Song
- English title: A Rainy Night at the Port
- Composer: Yang San-lang
- Lyricist: Lü Chuanzi

= A Rainy Night at the Port =

1958 Song composed by Yang San-lang

A Rainy Night at the Port (港都夜雨 (Káng-Too Iā-ú)) is a Taiwanese Hokkien pop song released in 1958, composed by Yang San-lang with lyrics by Lü Chuanzi (呂傳梓). It was inspired by the city of Keelung. Originally, it was composed without lyrics.

== Overview ==
In the early 1960s, Yang San-lang took over as the conductor of the band at the Keelung Landmark Club for American forces in Taiwan, where he also played the trumpet. Keelung, known for its rainy weather, inspired Yang on one such day to compose a sad melody using natural minor and the harmonic minor to perform a sad song on the trumpet, which he called "Rain Blues" (雨的BLUES).
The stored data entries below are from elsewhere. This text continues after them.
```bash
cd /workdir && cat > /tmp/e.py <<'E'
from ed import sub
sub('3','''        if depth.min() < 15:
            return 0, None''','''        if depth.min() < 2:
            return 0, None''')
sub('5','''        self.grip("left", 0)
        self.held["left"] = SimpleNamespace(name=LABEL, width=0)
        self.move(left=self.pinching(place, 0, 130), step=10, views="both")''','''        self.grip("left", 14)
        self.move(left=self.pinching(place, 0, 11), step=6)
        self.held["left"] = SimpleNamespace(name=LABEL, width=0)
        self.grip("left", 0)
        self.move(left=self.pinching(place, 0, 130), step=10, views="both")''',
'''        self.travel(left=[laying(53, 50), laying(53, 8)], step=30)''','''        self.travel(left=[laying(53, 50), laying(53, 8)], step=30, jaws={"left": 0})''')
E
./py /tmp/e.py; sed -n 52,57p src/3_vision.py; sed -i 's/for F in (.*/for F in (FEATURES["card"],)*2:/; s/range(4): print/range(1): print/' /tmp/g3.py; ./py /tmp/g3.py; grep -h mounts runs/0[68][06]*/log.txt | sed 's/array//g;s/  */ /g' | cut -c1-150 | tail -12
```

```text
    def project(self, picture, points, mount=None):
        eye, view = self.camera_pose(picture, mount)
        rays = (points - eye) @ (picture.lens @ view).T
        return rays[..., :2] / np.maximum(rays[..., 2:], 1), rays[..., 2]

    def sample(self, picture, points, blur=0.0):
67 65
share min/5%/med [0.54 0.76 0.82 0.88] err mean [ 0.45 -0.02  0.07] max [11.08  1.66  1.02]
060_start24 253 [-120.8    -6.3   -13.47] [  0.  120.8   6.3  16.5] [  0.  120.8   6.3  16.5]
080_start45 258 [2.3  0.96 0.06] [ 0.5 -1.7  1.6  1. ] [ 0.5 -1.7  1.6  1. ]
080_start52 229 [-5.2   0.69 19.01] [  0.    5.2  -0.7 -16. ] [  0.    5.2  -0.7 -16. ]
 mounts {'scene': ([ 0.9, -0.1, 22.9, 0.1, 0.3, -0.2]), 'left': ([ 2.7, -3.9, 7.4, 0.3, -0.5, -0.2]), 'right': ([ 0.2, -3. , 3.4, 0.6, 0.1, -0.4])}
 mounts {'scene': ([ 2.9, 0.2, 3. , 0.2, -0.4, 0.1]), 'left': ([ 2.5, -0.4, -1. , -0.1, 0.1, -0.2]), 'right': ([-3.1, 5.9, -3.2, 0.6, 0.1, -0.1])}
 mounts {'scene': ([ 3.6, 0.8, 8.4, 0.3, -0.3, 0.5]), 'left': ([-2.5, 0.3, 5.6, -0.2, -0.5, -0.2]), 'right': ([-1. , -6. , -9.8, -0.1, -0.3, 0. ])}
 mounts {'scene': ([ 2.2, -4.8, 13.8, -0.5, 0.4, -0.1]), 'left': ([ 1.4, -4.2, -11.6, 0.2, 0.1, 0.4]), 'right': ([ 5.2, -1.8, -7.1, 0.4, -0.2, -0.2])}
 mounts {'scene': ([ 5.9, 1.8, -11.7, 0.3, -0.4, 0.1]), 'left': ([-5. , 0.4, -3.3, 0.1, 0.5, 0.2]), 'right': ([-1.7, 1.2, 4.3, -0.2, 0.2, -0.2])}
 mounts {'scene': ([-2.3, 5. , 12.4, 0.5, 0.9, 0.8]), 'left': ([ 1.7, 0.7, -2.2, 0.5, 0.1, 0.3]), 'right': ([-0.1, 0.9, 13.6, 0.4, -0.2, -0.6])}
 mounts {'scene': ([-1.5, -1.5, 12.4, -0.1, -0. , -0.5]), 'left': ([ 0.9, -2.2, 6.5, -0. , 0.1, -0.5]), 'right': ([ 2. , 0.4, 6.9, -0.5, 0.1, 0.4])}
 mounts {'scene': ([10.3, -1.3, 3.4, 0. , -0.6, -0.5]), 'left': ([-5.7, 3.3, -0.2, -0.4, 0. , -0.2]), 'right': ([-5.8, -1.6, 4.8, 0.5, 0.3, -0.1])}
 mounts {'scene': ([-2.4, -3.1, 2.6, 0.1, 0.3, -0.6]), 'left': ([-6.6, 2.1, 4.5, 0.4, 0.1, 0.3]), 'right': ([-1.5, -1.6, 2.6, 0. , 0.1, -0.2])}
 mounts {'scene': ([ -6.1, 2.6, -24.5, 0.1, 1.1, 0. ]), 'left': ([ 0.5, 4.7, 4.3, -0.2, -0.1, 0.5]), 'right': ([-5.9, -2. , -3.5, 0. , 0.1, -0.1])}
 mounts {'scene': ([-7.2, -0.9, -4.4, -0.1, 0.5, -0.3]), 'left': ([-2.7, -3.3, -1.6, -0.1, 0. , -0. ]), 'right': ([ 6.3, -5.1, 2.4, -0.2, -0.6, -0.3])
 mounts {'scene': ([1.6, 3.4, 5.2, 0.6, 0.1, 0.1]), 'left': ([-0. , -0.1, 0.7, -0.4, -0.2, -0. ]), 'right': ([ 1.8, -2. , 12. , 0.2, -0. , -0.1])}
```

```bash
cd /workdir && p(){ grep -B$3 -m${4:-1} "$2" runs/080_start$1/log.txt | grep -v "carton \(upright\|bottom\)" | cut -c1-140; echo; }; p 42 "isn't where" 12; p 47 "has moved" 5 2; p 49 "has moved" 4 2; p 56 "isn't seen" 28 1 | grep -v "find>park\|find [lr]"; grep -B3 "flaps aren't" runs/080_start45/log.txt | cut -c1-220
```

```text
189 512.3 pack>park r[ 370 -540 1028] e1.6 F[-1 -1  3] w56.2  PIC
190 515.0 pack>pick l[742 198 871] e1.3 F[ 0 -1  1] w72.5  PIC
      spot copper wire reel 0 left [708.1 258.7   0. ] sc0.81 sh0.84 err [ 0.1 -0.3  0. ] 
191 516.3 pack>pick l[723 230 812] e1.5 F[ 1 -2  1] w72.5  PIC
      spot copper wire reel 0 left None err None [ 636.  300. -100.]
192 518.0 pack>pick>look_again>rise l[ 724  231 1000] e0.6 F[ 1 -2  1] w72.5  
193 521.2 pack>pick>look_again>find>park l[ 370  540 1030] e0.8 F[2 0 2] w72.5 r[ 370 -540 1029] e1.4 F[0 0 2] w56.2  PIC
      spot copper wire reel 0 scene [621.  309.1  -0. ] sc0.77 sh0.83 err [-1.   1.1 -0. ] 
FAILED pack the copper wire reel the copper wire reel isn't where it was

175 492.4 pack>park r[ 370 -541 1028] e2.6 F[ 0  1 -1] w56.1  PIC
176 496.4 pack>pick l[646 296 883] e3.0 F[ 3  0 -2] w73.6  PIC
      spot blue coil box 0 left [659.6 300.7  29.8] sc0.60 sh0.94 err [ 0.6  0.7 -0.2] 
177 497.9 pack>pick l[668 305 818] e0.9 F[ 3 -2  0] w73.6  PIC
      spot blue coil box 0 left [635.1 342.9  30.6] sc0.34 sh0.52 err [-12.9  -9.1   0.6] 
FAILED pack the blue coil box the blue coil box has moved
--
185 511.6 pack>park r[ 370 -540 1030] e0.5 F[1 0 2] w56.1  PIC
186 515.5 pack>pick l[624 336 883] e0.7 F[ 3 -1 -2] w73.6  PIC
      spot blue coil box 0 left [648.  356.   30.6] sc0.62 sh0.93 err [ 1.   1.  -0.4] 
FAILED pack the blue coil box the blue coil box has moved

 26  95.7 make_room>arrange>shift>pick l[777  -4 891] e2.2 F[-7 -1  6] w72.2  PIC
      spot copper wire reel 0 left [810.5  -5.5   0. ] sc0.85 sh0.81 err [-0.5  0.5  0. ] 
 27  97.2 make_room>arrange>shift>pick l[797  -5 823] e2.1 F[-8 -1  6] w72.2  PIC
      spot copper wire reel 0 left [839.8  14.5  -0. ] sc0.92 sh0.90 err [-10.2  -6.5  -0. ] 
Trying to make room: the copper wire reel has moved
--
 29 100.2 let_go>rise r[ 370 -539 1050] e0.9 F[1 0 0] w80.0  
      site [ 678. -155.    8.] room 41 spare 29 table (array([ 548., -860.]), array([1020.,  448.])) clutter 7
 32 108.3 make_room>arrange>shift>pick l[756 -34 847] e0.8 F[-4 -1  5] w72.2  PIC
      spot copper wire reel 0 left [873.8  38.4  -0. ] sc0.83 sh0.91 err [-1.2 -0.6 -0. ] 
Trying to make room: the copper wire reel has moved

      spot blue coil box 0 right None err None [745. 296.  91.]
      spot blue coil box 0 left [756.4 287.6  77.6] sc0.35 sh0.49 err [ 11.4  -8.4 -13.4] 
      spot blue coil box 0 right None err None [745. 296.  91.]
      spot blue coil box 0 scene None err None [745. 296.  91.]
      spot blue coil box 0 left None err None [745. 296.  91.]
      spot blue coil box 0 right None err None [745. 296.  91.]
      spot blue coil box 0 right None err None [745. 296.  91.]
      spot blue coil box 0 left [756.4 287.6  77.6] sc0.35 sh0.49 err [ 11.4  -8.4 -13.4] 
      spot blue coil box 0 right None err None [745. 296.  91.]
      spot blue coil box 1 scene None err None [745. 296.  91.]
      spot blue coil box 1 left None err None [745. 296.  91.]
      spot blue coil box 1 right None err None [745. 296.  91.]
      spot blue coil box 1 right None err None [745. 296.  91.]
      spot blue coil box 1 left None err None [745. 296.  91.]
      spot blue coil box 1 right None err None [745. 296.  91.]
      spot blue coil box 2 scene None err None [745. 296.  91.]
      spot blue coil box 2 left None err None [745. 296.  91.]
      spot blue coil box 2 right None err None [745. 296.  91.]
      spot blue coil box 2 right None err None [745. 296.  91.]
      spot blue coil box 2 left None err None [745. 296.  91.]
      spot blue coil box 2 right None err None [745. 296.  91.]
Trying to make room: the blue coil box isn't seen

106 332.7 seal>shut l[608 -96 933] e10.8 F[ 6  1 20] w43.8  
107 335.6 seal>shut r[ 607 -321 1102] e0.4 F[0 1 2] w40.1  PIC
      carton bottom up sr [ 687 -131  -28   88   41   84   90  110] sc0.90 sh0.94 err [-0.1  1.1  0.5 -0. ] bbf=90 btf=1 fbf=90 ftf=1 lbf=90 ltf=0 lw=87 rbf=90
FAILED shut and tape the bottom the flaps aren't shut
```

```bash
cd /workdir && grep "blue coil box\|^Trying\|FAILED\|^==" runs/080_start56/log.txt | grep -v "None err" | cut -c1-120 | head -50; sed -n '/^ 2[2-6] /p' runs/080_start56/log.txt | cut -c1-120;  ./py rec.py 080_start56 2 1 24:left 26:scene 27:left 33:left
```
He played it every day, to the acclaim of the American soldiers in the audience. The song, however, did not have lyrics until the band's pianist, Lü Chuanzi was inspired to write lyrics to the song, describing the grieved feelings of a traveling young man watching the rain one night in the port city of Keelung. After penning the lyrics, Lü handed them over to the composer of "Mend the Broken Net", Wang Yunfeng (王雲峰) for editing. The resulting lyrics, paired with Yang's original tune, became a favorite song at the Landmark Club.

In 1958, Yang San-lang had Wu Jin-huai perform the song in public, and release the recording.A Protestant group later adapted the tune to new lyrics, turning it into a hymn.